There are over two dozen research papers indicating that PRT helps in the communication abilities of a large segment of kids that have autism. The majority of them focus on PRT as professional therapists prescribe it in individual sessions.

Some of the others hone in PRT as it's provided in student groups by teachers and parents. One recent study shows that cognitive abilities that are related to communication can improve significantly with PRT.

What are the Three Components of PRT?

PRT comprises three primary components, which are antecedent, behavior, and consequence. All three can be utilized at school, in a clinic, or at home. The three are sometimes abbreviated as ABC.

ABC is an important area for helping to understand a child's behavior and the way that it functions.

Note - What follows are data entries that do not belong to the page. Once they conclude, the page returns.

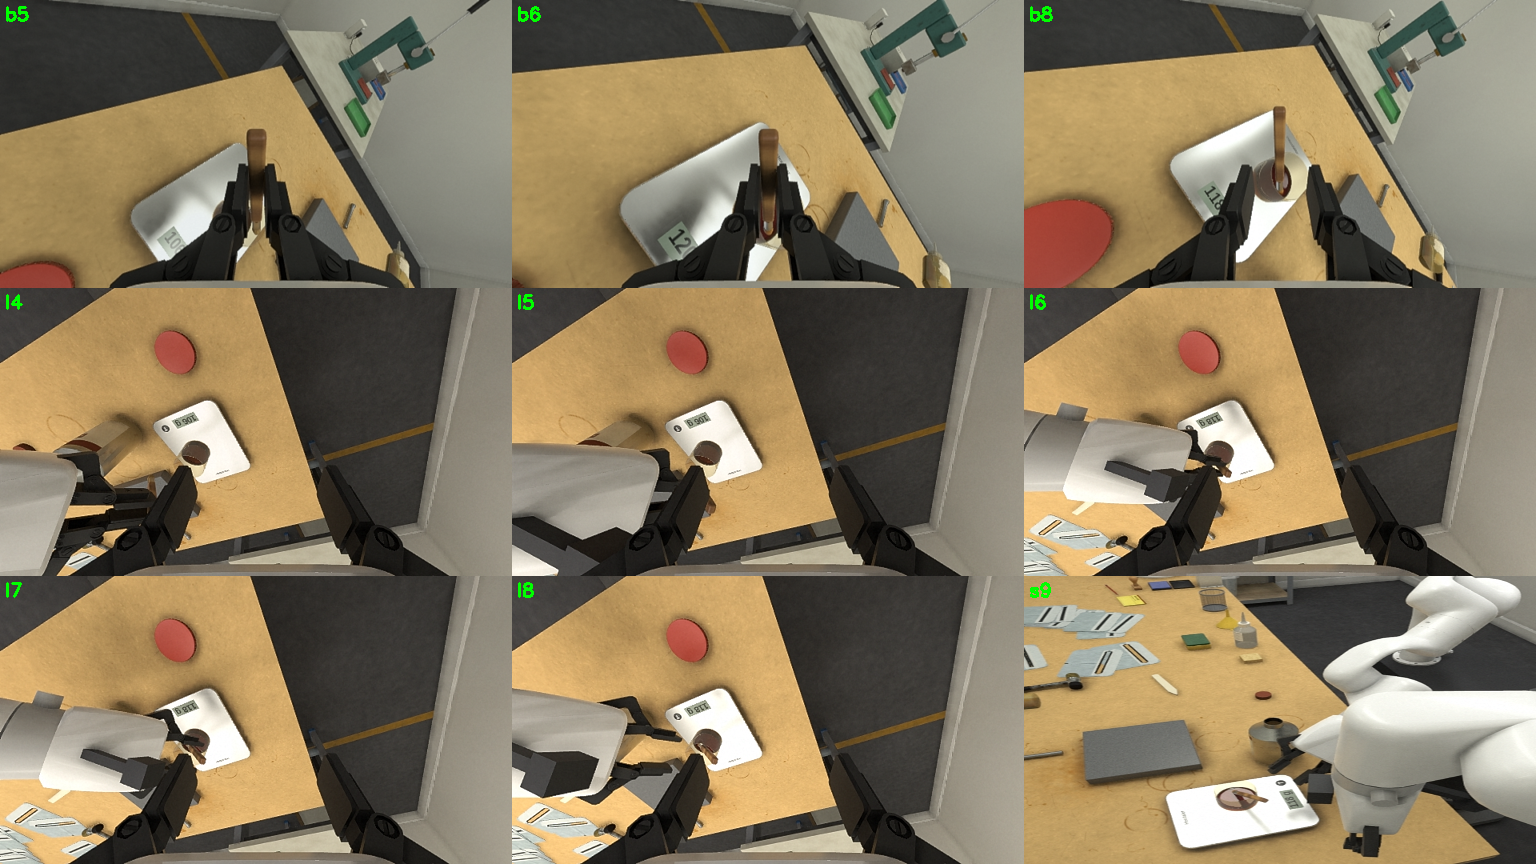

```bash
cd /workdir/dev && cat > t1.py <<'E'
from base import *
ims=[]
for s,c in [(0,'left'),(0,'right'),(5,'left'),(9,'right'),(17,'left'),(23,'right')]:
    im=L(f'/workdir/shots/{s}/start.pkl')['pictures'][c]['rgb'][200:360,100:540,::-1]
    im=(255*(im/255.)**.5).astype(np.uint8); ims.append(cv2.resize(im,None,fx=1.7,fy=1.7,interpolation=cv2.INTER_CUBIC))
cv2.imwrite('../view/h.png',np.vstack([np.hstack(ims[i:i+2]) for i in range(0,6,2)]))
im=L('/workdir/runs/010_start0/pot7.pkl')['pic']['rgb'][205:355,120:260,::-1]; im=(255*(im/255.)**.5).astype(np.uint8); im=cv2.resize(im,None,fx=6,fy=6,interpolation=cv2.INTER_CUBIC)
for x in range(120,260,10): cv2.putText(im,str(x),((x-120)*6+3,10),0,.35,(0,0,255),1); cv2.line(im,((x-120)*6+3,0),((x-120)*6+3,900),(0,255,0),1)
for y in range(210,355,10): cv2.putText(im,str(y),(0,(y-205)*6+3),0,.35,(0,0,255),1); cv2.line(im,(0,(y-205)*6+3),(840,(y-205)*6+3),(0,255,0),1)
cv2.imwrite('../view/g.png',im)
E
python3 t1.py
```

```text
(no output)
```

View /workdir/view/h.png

When children are placed into ABA therapy or an equivalent program at their school, the staff will study these behaviors as they relate to the student.

The antecedent is a reference to the activity that takes place before a child shows a behavior.

In some instances, the antecedent is the fundamental cause of a child's different behaviors.

Behavior refers to a child's reactions as they occur after the antecedent takes place. The consequence follows the second behavior. When examining how it all progresses, it's easier to find out the functionalities of behaviors, helping therapists better learn why children behave in particular ways.

ABA therapists usually use ABC charts to help them understand certain behaviors and study their functions in different kids. By examining the entire whole, the therapist stands a better chance of comprehending the child's patterns of behavior.

In the end, it allows a better mapping out of a treatment plan for the entirety of their stay in a clinic. In a teacher's case, this would be for the whole school year.

How Much does Pivotal Response Training Cost?

The costs of PRT can vary from the kind of program sought out by parents, along with how it's used and the length of a child's stay at a clinic.

Parents can significantly lower the costs by learning the technique themselves, though materials needed to learn it, such as books and online courses, could also cost more than expected.

However, insurance companies could pick up much of the expenses, though this is heavily based on the insurer.

It's easy to find providers that do cover PRT in some states. In most instances, PRT is covered whenever ABA therapy is listed since it's often a part of the courses given to a child at a clinic.

Examples of PRT in ABA

Some brief examples of PRT are the following:

  • A child making a transition from one form of play to something different
  • Given children chores that they carry out every day
  • Different routines are expected from a child, such as making their bed before school
  • Eating during breakfast, lunch, and dinner

In a more detailed example, a teacher takes out a toy box with multiple figures inside including dolls, board games, and balls, all of which are liked by one child in particular.

The teacher asks the child that likes the toy box to pick something that they would like to play with. The child gestures to the one they want, pointing directly at it.

The teacher then asks the child if they wish to play with the doll, which is the one that was pointed to. The child is given a response by saying and nodding yes. Finally, they're rewarded with the doll.

In the example above, the teacher could take advantage of this situation by asking the child to give them more questions, such as the color hair of the doll, or even play with another doll to show them an appropriate way to handle it. But the important part of it all is that the child was motivated to take part in the selection.

steven zauderer

CEO of CrossRiverTherapy - a national ABA therapy company based in the USA.